The next few days were quiet.
Not the kind of silence that felt empty — but the kind where something deep was growing between two people who had seen too much, said little, but understood everything.
Zahid didn't force me to speak.
He didn't send messages or calls.He waited. Gave me space. Gave me time.
But his presence remained — like a soft warmth near a cold heart.
And that's what I needed.
It was Saturday morning when I found the courage to go outside again.
I walked to the small park near my home, the same one where I used to go as a child. I hadn't returned there for years — not since the murder I had witnessed near that place. But something inside me wanted to break the chain.
To face the shadow that had followed me for so long.
I sat on a bench, hugging my knees, watching children play in the distance.

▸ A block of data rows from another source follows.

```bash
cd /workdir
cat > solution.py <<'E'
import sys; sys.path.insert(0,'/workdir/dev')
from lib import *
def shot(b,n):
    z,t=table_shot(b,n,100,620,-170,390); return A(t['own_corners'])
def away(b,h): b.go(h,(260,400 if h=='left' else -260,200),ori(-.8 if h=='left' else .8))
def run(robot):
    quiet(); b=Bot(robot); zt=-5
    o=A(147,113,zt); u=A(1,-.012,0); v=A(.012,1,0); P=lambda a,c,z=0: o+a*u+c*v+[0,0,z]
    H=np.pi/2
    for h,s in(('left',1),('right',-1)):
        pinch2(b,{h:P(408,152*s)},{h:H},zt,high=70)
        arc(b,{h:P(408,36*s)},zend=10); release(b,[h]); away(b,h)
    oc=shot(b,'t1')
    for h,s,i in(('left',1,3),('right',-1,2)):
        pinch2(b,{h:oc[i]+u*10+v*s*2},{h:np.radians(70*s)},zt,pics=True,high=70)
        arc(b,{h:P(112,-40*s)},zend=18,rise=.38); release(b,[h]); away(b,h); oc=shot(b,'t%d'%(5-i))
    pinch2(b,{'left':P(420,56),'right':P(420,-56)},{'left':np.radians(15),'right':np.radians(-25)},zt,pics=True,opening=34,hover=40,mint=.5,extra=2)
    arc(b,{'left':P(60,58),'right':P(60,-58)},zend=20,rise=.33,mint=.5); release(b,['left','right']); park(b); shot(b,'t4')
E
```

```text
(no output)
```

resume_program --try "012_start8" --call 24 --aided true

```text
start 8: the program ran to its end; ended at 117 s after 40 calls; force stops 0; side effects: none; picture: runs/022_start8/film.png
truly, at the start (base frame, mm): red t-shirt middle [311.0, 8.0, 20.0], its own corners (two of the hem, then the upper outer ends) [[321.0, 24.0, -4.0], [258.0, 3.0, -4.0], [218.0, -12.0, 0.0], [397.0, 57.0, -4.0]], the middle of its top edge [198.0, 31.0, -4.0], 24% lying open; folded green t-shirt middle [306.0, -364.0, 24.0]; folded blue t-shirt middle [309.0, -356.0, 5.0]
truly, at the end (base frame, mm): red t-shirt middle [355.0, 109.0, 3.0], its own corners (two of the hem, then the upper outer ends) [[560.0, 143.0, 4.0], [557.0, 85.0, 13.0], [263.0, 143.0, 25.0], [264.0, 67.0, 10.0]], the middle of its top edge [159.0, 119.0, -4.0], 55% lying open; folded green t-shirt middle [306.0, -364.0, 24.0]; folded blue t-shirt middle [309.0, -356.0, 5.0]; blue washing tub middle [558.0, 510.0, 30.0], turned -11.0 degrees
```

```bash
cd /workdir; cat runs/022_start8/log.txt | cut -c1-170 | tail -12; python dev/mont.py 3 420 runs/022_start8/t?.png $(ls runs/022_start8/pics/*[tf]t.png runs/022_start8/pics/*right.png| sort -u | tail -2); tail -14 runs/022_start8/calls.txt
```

That's when I heard footsteps.
Familiar. Calm.
I didn't have to turn to know it was Zahid.
He didn't sit beside me. He stood nearby, silently watching.
"I didn't think you'd come here," he said softly.
"I didn't think I could," I whispered back.
Silence.
"I used to play here before everything changed," I continued. "Before the blood. Before the fear. I wanted to feel like that girl again."
Zahid finally sat beside me, but not too close. Just enough to let me breathe.
"You're braver than you think, Rida."
I looked at him. "You think I'm brave? You've killed people and walked through fire. I cry when the lights go out."
He smiled faintly. "Crying doesn't mean weakness. It means you still feel. That's a strength I lost long ago."
I didn't believe that.Zahid felt — I saw it in his eyes now. I saw it in the way he stayed. In the way he let me break in front of him, and didn't flinch.
He reached into his pocket and handed me a small paper bag.
"What's this?"
"Sweet corn," he said. "You mentioned you loved it once… when you were seven."
I blinked, surprised. "You remember that?"
He gave a short nod, eyes looking straight ahead. "I remember everything you say."
My heart fluttered at those words.
How could someone so cold, so guarded, still carry little pieces of me inside him?
We shared the sweet corn, sitting in silence.Each bite melted some fear.Each glance between us softened something broken.
"Zahid…" I finally said, "Can I ask you something?"
He turned to me slowly.
"Why do you still wear the mask, even when you're alone?"
His eyes dropped.
"Because I don't know who I am without it."
His voice was low, almost painful. "This face… it's not me. It's just what's left of the boy I buried years ago. The mask? It's safer. People fear it. People don't get close."
I touched his hand gently. "But I got close."
He looked at our joined hands — then slowly looked into my eyes.
"Yes," he whispered. "You did."
The wind picked up slightly, and the sound of children laughing filled the air.
And for the first time in years, I smiled at that sound instead of flinching.
Maybe the world still had beautiful things.
Maybe even people with blood on their hands could hold something gentle without breaking it.
Maybe… this was the beginning of healing.